Protecting individuals against the actions of more powerful individuals or groups has involved a long process in the West. In England, the power of the king had to be opposed by other power centers in that country and resolved in an agreement called the Magna Carta. The founders of the United States were well aware of the reforms that had already been found necessary and the pitfalls that unequal power relations could dig into a nation. They created a Constitution that was designed to protect minority interests against majority interests.
The truth of history seems to be that one cannot simply impose such a system on a country. A nation can have a fine Constitution that promised all sorts of rights, freedoms, and responsibilities. But making it work in practice is an exercise in balancing powers against powers. It is one thing to have ideals, and another thing to have powerful institutions that cannot easily be overcome by the interests of the parasites. We are still working these problems out in the U.S. There is probably never going to be a final solution because parasites will always try to invade living organisms.

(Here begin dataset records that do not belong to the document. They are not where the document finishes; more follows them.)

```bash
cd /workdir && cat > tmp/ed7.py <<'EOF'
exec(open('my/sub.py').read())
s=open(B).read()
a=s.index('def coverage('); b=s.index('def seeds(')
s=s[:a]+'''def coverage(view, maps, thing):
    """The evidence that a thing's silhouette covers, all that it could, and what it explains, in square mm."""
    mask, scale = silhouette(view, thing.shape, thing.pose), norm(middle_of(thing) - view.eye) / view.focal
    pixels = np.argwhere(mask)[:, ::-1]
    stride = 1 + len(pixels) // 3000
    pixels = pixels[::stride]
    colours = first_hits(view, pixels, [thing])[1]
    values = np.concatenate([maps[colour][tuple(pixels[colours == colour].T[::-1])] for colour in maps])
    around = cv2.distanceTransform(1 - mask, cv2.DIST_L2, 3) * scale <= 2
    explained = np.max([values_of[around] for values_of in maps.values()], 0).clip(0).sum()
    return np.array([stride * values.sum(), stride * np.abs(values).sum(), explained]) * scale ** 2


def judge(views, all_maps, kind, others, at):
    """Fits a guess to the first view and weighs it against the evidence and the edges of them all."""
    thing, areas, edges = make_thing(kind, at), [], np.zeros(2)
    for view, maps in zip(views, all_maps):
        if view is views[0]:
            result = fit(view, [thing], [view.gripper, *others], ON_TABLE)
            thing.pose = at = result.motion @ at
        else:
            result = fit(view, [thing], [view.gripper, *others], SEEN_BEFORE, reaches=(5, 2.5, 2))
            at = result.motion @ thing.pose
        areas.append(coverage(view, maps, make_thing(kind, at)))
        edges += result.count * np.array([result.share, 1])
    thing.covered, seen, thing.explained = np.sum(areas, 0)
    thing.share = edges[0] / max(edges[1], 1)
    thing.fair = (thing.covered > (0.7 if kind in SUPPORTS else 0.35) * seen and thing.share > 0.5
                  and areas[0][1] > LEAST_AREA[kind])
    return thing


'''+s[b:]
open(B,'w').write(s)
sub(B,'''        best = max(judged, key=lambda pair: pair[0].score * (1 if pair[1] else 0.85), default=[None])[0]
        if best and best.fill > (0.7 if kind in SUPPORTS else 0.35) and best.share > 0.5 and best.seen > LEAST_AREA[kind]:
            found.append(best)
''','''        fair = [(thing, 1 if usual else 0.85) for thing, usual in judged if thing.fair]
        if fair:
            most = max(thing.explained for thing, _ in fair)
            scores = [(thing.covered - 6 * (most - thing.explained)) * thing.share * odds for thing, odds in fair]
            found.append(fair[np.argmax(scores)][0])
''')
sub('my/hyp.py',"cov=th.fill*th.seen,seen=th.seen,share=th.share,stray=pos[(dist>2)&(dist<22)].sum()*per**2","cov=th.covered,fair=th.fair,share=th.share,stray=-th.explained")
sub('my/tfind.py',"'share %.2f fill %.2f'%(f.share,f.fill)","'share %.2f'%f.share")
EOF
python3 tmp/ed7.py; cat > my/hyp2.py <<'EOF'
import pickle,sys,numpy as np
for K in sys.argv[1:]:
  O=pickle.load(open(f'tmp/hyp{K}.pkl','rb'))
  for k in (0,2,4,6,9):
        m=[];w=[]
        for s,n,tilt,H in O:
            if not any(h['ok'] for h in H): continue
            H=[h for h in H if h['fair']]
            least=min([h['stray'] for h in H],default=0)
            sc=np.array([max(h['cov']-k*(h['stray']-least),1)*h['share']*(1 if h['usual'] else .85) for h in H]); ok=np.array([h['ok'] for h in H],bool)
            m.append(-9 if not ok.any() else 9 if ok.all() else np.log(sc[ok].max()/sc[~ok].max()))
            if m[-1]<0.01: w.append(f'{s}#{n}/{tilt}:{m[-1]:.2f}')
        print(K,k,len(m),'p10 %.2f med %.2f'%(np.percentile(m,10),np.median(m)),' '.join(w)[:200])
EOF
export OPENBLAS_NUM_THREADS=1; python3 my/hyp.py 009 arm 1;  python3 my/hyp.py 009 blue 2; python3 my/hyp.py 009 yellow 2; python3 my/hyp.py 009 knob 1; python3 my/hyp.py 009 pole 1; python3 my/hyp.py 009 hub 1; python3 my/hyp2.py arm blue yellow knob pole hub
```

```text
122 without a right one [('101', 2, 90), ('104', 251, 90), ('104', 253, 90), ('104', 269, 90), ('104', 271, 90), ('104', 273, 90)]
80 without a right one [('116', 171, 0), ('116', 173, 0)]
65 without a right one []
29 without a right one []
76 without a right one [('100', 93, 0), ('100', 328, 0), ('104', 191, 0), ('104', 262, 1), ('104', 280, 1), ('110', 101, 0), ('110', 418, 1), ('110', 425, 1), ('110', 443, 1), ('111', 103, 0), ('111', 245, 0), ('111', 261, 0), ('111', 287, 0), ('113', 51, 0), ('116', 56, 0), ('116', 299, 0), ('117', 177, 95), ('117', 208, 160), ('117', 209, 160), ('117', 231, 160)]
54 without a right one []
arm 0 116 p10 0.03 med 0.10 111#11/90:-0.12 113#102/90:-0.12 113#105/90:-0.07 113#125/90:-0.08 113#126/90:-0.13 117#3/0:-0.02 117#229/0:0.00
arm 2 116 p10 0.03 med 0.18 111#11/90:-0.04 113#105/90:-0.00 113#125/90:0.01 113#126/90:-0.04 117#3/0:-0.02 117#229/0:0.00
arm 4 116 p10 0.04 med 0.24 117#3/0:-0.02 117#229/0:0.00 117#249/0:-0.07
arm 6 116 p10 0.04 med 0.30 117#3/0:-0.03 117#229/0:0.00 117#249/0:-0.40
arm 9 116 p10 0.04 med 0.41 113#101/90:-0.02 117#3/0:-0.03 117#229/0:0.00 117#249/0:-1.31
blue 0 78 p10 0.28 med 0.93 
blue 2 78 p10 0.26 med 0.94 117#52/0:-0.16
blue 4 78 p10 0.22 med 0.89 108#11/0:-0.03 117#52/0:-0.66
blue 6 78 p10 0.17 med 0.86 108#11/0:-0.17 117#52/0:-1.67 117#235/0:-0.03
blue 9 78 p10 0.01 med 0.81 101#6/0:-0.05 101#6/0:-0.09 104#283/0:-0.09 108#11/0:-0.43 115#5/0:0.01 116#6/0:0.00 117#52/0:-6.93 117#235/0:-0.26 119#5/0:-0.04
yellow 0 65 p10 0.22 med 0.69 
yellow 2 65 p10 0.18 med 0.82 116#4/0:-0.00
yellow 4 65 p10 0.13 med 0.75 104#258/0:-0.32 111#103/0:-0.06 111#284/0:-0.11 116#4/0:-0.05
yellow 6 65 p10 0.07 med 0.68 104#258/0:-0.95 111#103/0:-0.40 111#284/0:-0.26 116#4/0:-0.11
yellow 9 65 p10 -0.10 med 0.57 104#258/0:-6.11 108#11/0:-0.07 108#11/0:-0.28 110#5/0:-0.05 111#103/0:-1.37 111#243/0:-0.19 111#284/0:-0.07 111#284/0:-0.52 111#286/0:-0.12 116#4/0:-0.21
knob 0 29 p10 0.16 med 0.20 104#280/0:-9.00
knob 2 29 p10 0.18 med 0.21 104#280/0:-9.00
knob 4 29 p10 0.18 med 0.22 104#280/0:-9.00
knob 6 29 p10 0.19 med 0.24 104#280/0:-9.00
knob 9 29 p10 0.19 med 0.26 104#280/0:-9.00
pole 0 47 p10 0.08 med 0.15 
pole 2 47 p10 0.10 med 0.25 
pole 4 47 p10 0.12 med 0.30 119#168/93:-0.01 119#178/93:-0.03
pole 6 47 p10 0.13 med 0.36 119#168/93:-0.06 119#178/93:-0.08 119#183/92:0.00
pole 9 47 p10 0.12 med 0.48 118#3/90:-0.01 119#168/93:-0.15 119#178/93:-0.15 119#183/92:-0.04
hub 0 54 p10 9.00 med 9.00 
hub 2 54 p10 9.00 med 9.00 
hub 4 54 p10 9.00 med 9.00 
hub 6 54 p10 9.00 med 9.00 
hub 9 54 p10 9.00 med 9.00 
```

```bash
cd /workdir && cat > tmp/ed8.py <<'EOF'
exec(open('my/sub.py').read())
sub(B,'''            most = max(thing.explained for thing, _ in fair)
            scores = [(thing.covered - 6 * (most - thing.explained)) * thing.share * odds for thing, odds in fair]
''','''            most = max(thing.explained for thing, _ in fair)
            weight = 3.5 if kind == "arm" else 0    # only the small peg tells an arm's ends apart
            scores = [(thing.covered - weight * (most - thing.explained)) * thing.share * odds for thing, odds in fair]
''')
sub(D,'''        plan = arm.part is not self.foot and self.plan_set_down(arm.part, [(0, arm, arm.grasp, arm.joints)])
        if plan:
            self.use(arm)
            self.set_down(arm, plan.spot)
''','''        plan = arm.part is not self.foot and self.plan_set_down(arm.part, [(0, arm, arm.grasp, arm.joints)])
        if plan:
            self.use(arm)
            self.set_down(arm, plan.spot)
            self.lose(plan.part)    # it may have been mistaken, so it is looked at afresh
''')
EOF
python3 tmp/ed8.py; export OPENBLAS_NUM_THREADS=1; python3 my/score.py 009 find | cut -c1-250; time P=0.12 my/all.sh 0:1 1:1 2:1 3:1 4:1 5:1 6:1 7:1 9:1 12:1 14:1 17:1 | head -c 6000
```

The recent history in the United States gives some ideas of what might be involved in securing a better situation for disadvantaged people in China. The civil rights movement of the 1960s and beyond required a high degree of education and organization of black citizens and anybody who was willing to support them on the local level. When the citizens of each village and town became united, when they understood how the struggle for equal rights had to be pursued, when they accepted the necessary sacrifices in human life and security that would have to be made, then it became possible to influence changes on the national level. But remember that they had legal protections even if local authorities might chose to ignore those protections. If local authorities acted in defiance of the law, the aggrieved populations could take their case to the Supreme Court, the Congress, and the President.
How this all works out in China will depend in part on the mechanics of power politics, and partly on the constitutional, legal, and social context of the struggle. On the positive side, since the early 周 Zhou dynasty the establishment theory has been that the interests of the ordinary people are superior to the interests of the throne. 孟子 Mencius established the principle firmly in the minds of the Chinese people that government was supposed to work for the benefit of the people, and that kings could be dethroned and even killed if they worked against the welfare of the people. Even if they did not submit to this judgment in practice, the rulers were forced to pay lip service to it. That value is still to be observed in the responses of individuals to national events, I suspect, just as the function of scholars in protecting the interests of 天 heaven/god against deviant rulers was clearly in evidence in the Tiananmen struggle.
The central government of China is clearly nervous about mass movements like the Falungong -- and with good reason given the history of such mass movements since the Han dynasty. Anything that appears to oppose the CCP will be subject to attempts to limit or eliminate its power. So how can the interests of farmers and other people without adequate medical insurance, without social security provisions, etc., be advanced?
The answer can only be worked out in practice by dedicated people willing to be objective and persistent. Martin Luther King, Malcolm X, Robert Kennedy, JFK -- they all gave their lives in attempts to challenge the interests of powerful interest groups. I'm not advocating for people getting themselves killed, only stating that progress against parasites does not come without costs great and small.